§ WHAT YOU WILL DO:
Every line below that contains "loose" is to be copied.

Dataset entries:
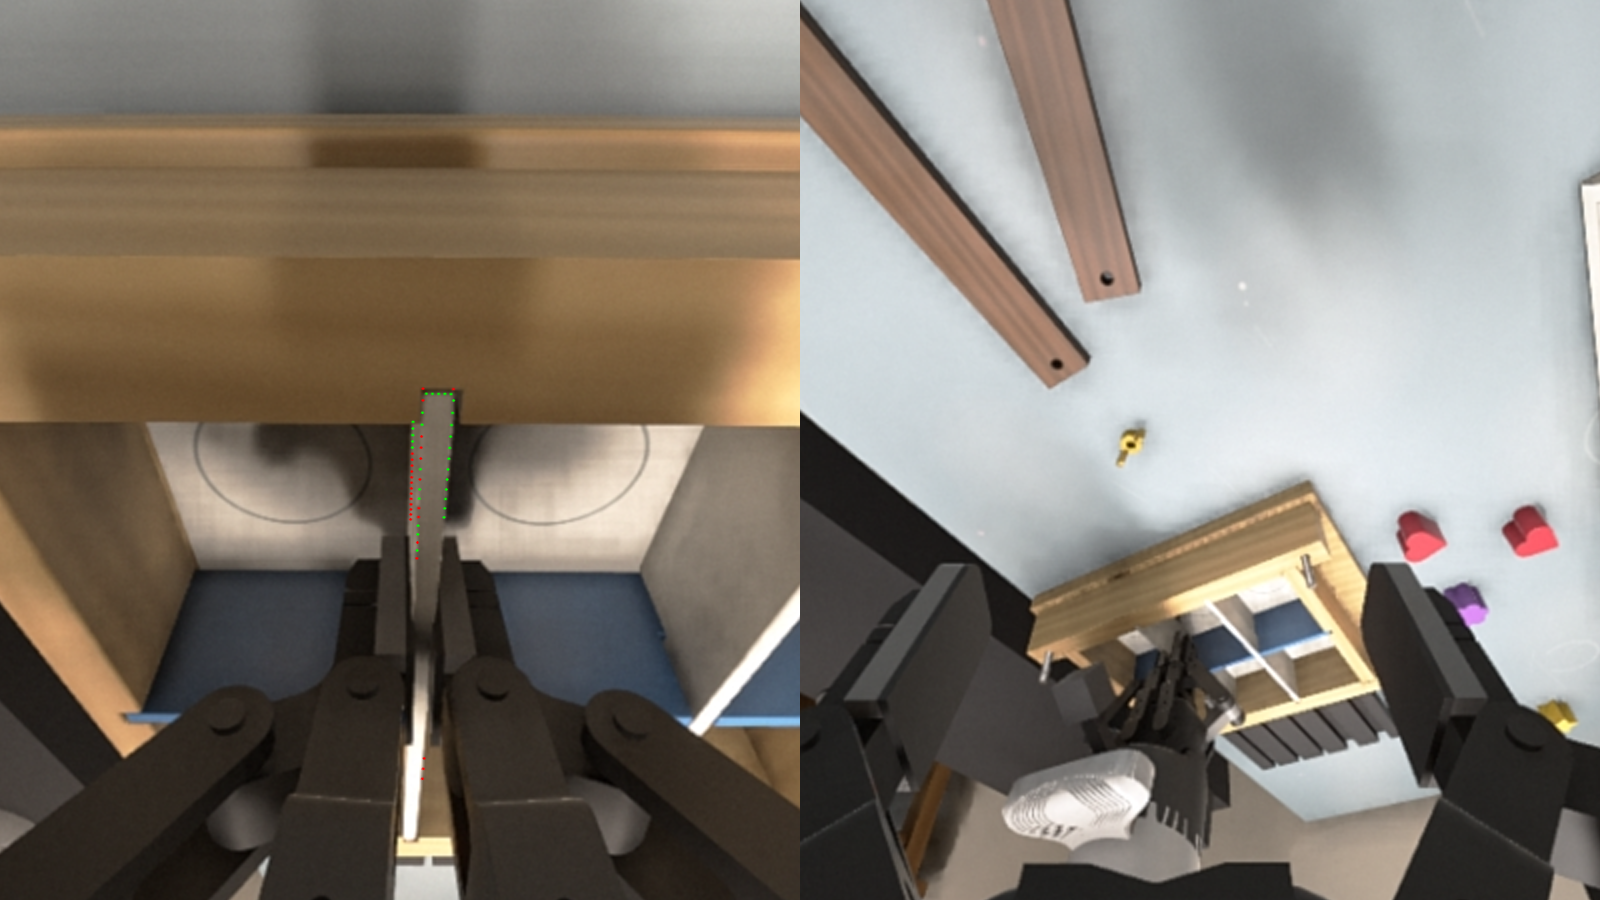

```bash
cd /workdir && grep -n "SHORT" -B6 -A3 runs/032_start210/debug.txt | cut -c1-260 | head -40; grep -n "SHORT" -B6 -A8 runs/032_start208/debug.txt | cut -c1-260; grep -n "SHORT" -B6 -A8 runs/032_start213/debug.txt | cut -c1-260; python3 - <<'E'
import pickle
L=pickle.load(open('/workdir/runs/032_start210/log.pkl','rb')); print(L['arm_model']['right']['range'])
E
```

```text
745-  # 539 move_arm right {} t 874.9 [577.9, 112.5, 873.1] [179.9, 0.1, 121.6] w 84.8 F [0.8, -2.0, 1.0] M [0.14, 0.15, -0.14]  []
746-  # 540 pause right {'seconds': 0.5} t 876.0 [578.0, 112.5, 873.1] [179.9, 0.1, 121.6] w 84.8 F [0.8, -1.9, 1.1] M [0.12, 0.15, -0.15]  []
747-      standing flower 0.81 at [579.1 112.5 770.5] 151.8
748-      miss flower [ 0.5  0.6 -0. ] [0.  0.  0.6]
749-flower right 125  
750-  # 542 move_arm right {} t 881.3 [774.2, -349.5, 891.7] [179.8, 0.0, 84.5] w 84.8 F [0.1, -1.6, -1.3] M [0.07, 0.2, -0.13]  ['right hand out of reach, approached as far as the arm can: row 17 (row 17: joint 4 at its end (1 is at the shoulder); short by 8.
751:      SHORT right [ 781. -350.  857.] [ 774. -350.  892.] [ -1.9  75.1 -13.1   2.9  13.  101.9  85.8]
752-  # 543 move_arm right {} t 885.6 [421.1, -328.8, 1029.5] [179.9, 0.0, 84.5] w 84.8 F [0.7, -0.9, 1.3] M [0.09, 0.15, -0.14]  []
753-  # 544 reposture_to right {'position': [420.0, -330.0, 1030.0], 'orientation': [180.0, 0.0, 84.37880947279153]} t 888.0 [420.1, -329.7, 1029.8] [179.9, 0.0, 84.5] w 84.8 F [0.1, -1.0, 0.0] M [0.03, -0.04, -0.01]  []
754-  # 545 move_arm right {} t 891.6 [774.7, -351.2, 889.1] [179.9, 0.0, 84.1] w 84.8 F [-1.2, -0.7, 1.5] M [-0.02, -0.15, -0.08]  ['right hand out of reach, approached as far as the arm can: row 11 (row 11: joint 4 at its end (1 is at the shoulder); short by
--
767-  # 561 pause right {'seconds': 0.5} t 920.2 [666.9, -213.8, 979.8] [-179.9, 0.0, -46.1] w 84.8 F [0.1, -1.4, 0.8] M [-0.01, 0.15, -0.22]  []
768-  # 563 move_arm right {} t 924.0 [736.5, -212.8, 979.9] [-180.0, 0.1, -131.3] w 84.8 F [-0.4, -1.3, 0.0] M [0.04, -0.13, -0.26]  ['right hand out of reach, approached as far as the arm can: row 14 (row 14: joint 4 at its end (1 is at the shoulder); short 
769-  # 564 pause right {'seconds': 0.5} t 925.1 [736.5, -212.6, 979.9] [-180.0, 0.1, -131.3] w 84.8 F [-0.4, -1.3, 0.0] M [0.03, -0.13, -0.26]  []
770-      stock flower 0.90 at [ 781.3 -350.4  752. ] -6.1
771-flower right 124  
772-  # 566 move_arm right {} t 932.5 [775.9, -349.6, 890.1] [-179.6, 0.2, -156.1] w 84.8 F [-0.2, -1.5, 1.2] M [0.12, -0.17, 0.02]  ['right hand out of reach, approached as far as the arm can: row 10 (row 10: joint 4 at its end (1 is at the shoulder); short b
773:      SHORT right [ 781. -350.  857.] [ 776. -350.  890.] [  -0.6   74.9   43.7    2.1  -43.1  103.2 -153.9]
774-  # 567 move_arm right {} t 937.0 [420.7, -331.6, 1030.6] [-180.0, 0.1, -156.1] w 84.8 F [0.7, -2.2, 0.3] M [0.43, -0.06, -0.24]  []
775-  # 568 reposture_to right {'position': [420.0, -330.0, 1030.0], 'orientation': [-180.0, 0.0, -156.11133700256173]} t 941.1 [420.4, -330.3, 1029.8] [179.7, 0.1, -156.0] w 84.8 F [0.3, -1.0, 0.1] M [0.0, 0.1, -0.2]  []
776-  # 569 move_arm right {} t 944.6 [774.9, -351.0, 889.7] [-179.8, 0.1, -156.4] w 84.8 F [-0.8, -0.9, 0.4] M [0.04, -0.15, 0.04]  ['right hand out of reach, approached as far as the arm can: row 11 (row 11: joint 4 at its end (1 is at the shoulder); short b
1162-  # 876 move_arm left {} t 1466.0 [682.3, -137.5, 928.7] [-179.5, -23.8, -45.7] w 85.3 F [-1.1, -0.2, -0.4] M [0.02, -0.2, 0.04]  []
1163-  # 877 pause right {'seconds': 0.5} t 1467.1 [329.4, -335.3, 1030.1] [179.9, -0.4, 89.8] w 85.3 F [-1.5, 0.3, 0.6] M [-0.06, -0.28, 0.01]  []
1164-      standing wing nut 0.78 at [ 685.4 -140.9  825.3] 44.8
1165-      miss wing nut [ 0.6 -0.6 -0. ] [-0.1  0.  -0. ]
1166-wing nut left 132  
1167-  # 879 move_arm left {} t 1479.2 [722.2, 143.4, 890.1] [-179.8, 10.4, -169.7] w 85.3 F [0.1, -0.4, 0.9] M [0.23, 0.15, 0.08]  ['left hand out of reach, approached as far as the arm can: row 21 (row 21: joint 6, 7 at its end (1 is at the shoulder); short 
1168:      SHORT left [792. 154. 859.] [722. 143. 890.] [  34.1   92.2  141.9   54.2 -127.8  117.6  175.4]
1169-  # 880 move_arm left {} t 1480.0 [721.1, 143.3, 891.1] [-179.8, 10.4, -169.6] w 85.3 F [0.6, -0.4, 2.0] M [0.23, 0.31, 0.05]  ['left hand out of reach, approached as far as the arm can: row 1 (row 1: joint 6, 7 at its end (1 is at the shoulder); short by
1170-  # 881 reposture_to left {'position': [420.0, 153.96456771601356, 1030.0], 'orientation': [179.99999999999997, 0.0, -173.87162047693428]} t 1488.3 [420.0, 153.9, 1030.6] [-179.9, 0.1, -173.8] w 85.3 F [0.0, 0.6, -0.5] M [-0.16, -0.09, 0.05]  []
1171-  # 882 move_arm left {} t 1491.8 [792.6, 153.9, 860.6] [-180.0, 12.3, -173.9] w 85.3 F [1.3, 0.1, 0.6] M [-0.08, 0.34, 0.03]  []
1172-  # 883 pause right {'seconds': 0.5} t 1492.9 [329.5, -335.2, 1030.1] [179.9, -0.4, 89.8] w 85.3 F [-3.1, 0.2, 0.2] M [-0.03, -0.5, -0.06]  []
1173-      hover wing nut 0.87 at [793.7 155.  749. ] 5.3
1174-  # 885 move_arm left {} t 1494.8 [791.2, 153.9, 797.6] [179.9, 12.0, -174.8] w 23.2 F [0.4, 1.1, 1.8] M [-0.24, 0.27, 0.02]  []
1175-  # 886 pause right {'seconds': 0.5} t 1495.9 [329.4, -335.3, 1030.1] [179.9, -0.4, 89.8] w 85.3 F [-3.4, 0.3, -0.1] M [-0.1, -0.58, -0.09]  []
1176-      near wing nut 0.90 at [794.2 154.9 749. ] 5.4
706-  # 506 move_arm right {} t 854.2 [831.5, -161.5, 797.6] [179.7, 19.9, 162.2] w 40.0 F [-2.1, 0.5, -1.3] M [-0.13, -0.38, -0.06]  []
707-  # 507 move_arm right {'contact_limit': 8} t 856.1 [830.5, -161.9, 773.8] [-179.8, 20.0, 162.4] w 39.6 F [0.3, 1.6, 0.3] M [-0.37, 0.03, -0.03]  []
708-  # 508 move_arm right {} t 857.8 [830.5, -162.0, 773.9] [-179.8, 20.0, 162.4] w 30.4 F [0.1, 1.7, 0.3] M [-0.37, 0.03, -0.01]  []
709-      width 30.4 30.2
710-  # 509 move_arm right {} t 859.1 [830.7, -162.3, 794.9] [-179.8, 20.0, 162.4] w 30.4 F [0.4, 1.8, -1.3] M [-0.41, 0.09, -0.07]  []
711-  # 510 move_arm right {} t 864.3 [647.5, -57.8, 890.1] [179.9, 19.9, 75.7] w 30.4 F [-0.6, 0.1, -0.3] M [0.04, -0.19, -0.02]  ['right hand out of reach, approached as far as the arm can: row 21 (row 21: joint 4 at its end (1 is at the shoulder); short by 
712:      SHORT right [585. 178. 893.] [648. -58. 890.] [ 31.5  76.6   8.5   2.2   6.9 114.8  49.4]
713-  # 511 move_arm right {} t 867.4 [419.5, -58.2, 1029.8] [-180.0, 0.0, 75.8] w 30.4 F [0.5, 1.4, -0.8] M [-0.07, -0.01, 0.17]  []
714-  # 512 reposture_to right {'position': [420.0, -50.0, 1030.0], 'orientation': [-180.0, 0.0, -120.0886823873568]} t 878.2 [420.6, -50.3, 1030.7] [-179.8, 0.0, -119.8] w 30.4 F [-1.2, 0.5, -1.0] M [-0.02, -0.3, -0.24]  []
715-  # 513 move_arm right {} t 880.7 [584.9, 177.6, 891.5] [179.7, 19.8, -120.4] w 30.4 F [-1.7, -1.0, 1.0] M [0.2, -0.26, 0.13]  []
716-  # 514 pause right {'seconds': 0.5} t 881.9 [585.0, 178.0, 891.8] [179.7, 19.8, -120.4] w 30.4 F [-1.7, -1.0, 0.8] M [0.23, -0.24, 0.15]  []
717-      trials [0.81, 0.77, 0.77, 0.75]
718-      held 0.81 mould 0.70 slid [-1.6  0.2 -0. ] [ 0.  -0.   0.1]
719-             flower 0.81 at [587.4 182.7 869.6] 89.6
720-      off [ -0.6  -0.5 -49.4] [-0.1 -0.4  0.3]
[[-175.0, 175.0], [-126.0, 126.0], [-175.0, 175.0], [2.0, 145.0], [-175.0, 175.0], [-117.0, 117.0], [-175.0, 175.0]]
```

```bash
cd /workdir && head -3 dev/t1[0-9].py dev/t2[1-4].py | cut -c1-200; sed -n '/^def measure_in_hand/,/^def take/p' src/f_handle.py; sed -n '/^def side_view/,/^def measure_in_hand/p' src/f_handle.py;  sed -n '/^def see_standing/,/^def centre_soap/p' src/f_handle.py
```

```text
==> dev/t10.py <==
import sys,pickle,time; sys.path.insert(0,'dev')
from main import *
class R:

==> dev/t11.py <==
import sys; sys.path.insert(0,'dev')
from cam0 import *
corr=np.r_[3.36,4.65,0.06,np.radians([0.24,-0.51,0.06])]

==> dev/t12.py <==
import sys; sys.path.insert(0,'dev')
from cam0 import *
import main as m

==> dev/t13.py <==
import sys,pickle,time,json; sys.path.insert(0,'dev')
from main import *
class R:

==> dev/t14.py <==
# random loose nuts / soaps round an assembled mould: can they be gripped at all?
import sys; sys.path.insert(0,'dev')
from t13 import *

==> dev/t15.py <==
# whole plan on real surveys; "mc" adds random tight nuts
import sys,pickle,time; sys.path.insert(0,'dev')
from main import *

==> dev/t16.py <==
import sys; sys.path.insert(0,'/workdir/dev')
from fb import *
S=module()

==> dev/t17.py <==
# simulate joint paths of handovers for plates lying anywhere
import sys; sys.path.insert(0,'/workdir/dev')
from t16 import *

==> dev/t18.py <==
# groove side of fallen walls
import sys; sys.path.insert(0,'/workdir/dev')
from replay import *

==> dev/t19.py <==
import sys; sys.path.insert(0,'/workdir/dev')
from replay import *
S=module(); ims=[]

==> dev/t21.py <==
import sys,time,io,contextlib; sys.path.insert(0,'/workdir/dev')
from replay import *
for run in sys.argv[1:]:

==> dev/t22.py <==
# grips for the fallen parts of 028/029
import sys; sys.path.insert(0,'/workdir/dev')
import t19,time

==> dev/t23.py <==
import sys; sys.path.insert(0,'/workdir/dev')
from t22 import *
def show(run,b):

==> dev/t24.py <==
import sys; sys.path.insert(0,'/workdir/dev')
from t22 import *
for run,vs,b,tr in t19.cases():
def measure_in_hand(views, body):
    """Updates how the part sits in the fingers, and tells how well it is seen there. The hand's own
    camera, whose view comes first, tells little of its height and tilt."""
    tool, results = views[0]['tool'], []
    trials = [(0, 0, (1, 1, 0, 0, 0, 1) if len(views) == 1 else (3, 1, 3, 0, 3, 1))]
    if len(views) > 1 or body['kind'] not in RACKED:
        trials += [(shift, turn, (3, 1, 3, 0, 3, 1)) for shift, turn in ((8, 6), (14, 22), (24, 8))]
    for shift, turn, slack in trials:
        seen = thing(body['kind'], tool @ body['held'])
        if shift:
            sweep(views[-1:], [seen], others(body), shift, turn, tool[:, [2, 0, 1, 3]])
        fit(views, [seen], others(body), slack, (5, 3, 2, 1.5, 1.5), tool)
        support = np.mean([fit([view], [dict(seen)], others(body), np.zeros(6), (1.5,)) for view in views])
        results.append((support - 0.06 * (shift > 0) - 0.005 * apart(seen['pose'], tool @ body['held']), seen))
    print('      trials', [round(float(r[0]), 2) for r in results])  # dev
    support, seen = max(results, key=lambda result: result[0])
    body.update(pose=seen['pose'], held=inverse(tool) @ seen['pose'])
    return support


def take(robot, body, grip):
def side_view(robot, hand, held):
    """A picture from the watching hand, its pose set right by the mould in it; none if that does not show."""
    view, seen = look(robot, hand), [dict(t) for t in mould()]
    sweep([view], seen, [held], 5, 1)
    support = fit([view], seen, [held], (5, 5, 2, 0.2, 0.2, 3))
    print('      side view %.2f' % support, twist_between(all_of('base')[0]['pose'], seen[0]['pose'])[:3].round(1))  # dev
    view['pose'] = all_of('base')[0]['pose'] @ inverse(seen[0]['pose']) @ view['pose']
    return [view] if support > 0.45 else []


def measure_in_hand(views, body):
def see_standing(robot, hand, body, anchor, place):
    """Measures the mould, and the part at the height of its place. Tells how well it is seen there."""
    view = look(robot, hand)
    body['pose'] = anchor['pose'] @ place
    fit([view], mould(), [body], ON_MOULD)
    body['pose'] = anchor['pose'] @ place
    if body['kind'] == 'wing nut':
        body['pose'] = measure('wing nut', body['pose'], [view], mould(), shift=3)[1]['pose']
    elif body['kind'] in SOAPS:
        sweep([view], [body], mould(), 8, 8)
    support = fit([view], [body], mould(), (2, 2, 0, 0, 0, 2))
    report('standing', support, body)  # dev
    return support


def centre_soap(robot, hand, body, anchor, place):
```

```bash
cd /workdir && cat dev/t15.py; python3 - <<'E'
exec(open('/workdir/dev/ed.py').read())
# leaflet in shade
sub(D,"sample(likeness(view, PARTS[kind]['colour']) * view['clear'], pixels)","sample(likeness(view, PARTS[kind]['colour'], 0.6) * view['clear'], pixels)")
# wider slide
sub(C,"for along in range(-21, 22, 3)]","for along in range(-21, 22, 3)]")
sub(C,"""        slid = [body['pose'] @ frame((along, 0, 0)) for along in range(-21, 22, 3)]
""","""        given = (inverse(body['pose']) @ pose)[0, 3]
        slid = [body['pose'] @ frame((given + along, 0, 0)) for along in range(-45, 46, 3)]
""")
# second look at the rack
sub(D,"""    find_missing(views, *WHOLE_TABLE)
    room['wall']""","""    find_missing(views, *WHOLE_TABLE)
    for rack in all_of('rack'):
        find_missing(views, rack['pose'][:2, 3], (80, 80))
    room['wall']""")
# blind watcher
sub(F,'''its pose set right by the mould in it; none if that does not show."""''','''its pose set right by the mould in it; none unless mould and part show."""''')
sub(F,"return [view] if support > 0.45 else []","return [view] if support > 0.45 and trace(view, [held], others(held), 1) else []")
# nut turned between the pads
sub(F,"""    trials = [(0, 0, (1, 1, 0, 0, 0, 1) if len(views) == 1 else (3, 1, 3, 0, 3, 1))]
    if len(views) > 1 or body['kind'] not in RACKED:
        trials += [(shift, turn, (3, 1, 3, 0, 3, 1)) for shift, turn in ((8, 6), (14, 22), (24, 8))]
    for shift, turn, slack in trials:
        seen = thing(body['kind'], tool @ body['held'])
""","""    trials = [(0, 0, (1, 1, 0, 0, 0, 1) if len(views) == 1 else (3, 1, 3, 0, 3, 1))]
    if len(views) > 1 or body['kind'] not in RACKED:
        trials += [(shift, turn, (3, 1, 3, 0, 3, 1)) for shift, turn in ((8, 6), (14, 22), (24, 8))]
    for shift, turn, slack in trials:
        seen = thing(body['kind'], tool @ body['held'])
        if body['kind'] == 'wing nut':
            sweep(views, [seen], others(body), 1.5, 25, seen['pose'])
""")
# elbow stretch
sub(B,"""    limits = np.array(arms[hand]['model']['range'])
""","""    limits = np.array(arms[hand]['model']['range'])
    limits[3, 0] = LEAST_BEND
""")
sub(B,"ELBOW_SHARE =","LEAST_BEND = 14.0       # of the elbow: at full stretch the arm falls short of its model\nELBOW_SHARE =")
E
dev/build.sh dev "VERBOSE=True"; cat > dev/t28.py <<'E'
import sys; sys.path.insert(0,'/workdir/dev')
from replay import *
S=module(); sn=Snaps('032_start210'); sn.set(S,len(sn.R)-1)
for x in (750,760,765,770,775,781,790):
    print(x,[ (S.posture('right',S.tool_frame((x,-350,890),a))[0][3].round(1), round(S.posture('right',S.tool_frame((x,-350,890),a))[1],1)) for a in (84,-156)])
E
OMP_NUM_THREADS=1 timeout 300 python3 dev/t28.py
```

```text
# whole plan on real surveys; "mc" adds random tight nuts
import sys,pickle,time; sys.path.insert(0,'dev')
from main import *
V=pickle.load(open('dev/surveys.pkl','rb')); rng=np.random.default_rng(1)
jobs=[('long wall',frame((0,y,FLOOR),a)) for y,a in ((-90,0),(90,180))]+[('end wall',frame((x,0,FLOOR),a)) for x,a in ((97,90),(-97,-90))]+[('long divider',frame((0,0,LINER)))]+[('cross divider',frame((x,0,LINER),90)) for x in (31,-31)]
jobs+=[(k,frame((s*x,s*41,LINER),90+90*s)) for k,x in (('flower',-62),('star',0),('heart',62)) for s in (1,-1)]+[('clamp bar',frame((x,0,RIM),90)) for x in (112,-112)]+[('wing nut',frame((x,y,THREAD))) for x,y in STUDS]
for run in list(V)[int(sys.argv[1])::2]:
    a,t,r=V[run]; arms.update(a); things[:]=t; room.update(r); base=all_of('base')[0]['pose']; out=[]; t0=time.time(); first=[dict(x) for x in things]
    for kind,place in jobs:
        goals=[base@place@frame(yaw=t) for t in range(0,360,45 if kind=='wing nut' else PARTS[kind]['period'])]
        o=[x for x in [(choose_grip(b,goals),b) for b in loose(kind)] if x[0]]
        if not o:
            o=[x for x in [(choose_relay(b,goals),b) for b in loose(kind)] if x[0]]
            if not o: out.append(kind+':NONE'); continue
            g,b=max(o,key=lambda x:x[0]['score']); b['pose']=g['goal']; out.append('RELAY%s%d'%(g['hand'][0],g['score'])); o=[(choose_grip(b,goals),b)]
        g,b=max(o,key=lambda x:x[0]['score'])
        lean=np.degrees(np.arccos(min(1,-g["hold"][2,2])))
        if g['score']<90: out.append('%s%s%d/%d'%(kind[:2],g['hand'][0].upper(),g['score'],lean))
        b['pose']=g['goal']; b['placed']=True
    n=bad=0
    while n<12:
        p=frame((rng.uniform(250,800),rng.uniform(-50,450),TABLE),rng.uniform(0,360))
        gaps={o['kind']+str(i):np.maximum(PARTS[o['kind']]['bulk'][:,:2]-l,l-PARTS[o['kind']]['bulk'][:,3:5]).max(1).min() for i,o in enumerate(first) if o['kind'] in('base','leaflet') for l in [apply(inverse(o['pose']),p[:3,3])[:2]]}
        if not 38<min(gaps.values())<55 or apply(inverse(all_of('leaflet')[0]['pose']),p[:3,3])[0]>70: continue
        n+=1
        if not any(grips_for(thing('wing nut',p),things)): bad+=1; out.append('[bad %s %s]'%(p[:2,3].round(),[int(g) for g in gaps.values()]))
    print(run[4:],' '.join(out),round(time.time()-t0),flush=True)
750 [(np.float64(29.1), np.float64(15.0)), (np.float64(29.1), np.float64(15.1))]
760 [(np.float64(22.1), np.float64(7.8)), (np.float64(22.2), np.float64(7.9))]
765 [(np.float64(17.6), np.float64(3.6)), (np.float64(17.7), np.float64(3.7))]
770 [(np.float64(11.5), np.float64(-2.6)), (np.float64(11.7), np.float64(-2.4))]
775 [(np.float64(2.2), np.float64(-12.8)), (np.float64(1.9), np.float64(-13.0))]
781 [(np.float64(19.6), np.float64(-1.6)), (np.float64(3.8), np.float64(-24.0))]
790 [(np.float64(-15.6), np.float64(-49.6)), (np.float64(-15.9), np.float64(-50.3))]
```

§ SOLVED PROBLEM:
# random loose nuts / soaps round an assembled mould: can they be gripped at all?
        o=[x for x in [(choose_grip(b,goals),b) for b in loose(kind)] if x[0]]
            o=[x for x in [(choose_relay(b,goals),b) for b in loose(kind)] if x[0]]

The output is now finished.